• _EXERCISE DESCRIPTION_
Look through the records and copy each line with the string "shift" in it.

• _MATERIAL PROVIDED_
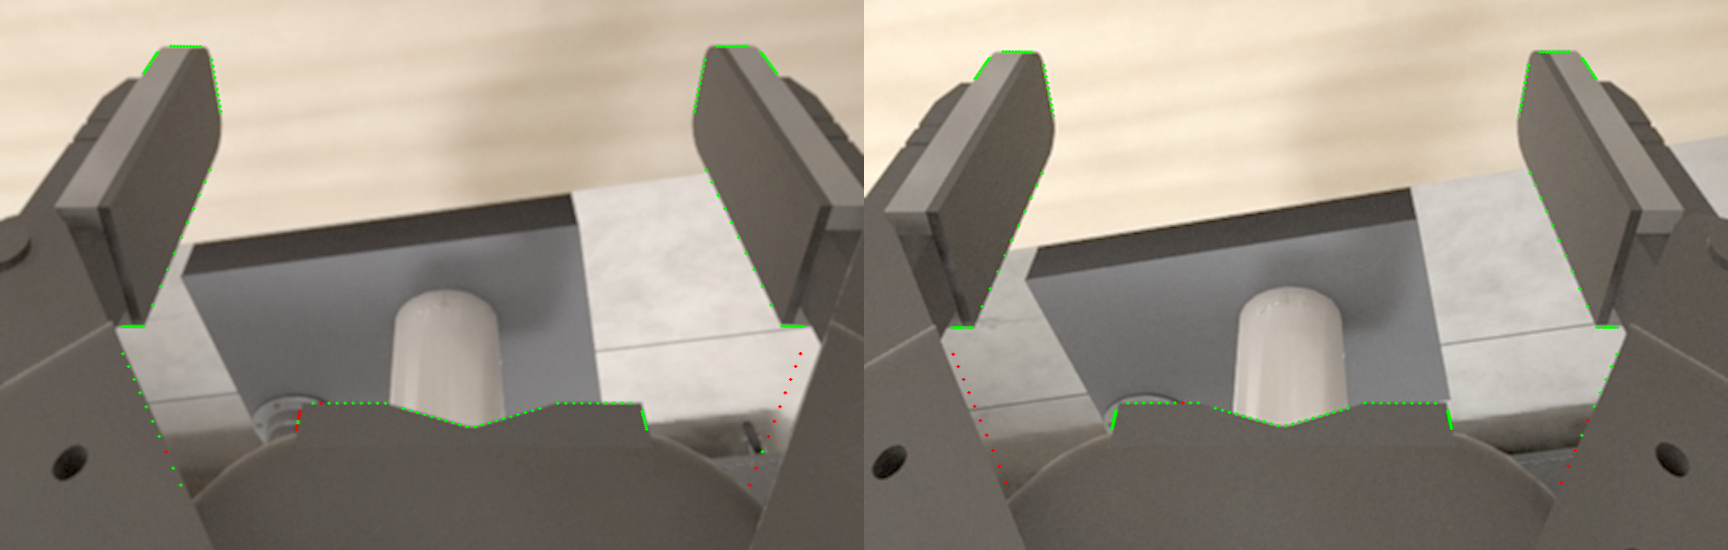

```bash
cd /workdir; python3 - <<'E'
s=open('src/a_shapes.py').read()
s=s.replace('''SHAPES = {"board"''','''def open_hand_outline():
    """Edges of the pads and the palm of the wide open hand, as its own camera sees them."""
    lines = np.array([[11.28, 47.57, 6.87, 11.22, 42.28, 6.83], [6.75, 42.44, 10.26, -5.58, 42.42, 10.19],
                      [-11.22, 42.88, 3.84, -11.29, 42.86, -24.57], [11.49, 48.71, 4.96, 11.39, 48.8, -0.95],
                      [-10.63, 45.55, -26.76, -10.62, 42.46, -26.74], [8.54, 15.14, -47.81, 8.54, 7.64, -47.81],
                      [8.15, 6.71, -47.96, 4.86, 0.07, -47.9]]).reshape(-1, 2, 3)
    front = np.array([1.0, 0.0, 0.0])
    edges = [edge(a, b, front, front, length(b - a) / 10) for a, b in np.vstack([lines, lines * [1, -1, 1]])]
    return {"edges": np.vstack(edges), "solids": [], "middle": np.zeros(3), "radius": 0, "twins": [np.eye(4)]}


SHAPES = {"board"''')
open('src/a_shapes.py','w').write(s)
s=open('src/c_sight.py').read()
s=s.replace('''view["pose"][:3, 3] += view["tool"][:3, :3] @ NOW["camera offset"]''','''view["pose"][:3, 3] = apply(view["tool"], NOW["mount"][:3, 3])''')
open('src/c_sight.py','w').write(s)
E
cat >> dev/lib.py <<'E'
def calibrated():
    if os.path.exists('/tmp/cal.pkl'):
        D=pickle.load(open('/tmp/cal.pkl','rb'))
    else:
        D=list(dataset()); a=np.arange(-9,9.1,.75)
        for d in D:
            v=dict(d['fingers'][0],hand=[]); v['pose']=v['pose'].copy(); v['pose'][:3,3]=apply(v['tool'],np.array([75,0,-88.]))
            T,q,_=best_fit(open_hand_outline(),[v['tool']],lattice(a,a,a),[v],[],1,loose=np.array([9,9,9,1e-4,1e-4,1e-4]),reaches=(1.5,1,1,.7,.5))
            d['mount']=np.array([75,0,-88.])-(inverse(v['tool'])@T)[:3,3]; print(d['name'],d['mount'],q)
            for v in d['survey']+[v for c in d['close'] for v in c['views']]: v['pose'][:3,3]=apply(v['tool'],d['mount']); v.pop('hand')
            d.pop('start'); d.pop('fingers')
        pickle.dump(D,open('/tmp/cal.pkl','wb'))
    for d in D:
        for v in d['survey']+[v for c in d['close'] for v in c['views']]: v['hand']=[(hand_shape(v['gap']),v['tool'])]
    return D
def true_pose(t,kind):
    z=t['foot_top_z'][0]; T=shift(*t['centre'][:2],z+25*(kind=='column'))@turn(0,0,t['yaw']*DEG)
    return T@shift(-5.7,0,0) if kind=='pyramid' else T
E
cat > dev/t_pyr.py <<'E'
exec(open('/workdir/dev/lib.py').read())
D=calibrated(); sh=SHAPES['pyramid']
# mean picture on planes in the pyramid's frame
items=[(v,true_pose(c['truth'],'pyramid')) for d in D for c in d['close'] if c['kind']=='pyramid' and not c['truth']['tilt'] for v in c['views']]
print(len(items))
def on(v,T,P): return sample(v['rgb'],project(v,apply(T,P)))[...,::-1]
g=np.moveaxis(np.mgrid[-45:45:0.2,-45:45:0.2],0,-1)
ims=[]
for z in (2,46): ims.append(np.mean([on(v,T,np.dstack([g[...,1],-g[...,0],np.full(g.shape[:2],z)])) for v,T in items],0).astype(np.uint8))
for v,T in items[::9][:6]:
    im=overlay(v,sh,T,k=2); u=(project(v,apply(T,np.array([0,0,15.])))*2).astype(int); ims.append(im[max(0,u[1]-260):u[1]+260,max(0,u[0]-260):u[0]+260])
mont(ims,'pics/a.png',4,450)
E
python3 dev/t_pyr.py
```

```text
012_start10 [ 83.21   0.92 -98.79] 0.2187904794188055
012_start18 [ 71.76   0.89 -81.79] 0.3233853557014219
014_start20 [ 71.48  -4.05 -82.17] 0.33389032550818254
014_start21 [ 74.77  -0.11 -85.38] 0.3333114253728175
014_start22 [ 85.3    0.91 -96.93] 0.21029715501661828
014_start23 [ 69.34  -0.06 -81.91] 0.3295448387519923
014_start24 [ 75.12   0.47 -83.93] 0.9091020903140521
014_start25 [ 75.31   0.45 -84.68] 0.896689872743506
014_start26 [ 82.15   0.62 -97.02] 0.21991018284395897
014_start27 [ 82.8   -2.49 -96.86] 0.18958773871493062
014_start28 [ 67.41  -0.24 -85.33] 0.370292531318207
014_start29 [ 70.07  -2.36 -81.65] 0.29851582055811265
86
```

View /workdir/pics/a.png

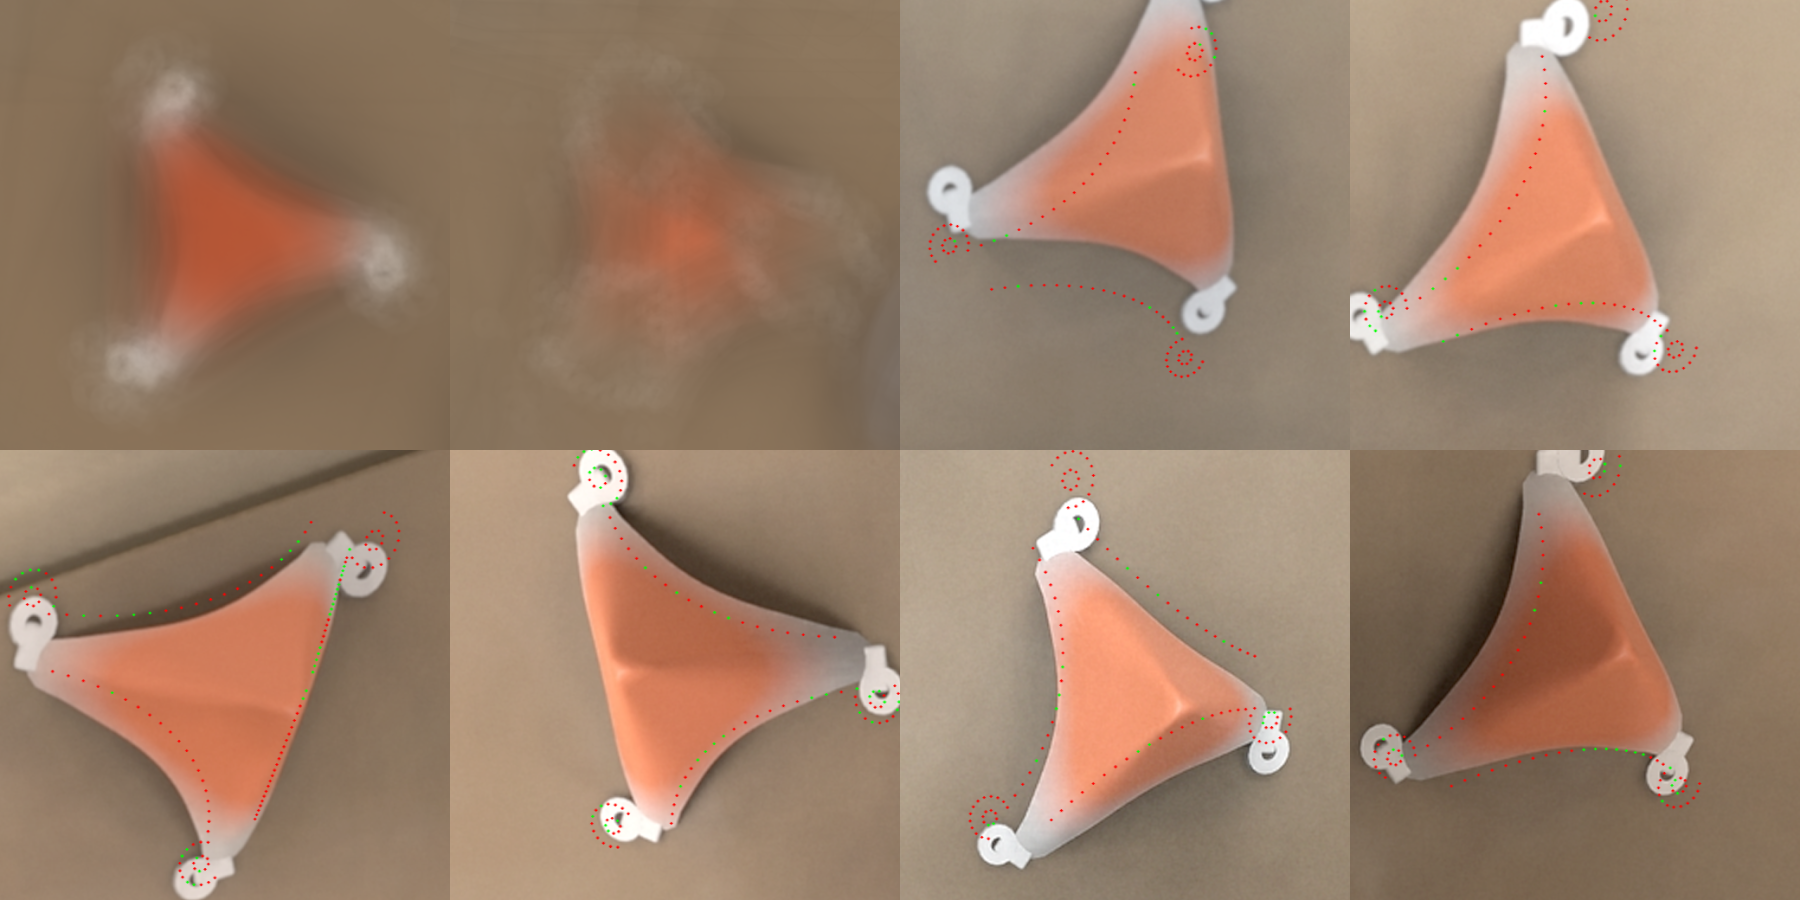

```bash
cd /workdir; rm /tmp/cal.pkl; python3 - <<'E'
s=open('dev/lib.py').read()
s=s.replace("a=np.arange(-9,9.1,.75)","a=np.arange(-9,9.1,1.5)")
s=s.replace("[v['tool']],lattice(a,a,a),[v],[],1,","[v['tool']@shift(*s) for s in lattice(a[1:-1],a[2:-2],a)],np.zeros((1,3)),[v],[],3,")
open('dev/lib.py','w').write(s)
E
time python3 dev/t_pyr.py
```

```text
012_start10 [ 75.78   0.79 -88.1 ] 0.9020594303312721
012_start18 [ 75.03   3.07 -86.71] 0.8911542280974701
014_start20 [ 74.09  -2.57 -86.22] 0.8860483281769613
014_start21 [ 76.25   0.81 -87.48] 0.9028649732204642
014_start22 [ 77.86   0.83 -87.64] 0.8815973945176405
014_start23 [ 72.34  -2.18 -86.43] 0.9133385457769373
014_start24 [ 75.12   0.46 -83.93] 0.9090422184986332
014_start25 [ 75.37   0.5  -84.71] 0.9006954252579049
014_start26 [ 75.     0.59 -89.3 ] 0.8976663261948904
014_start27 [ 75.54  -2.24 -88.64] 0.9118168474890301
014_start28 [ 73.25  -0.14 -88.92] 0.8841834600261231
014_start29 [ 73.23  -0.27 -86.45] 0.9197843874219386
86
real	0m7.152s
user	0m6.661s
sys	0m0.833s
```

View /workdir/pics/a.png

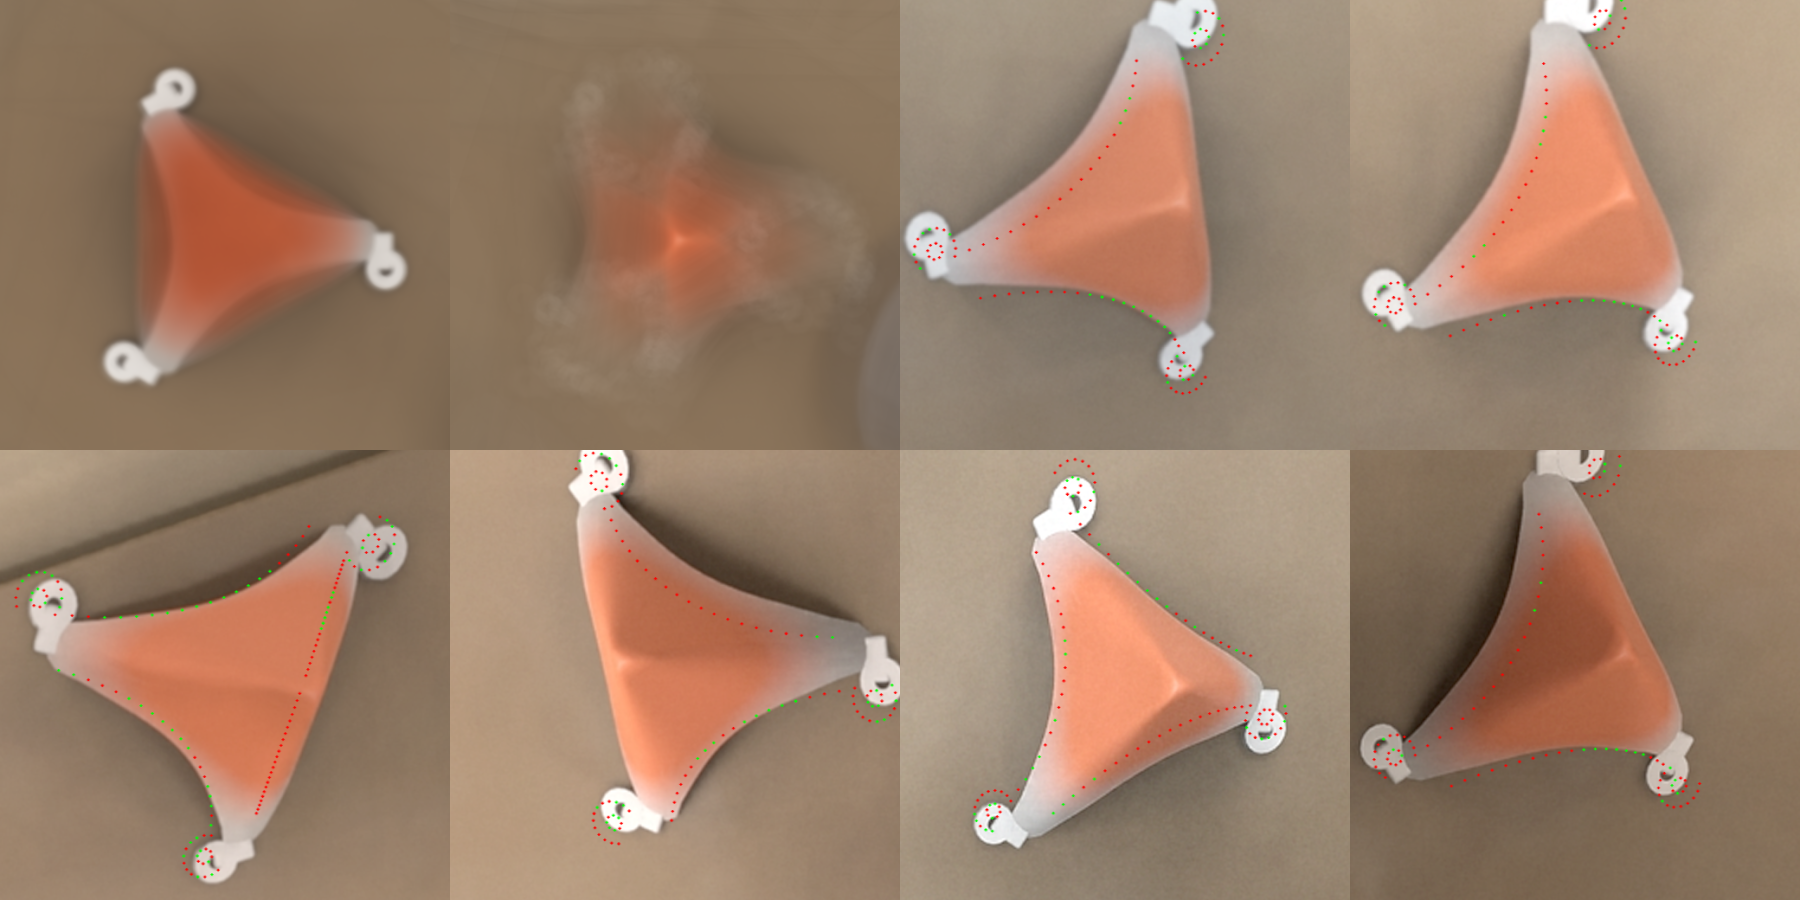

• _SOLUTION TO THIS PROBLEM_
    z=t['foot_top_z'][0]; T=shift(*t['centre'][:2],z+25*(kind=='column'))@turn(0,0,t['yaw']*DEG)
    return T@shift(-5.7,0,0) if kind=='pyramid' else T
s=s.replace("[v['tool']],lattice(a,a,a),[v],[],1,","[v['tool']@shift(*s) for s in lattice(a[1:-1],a[2:-2],a)],np.zeros((1,3)),[v],[],3,")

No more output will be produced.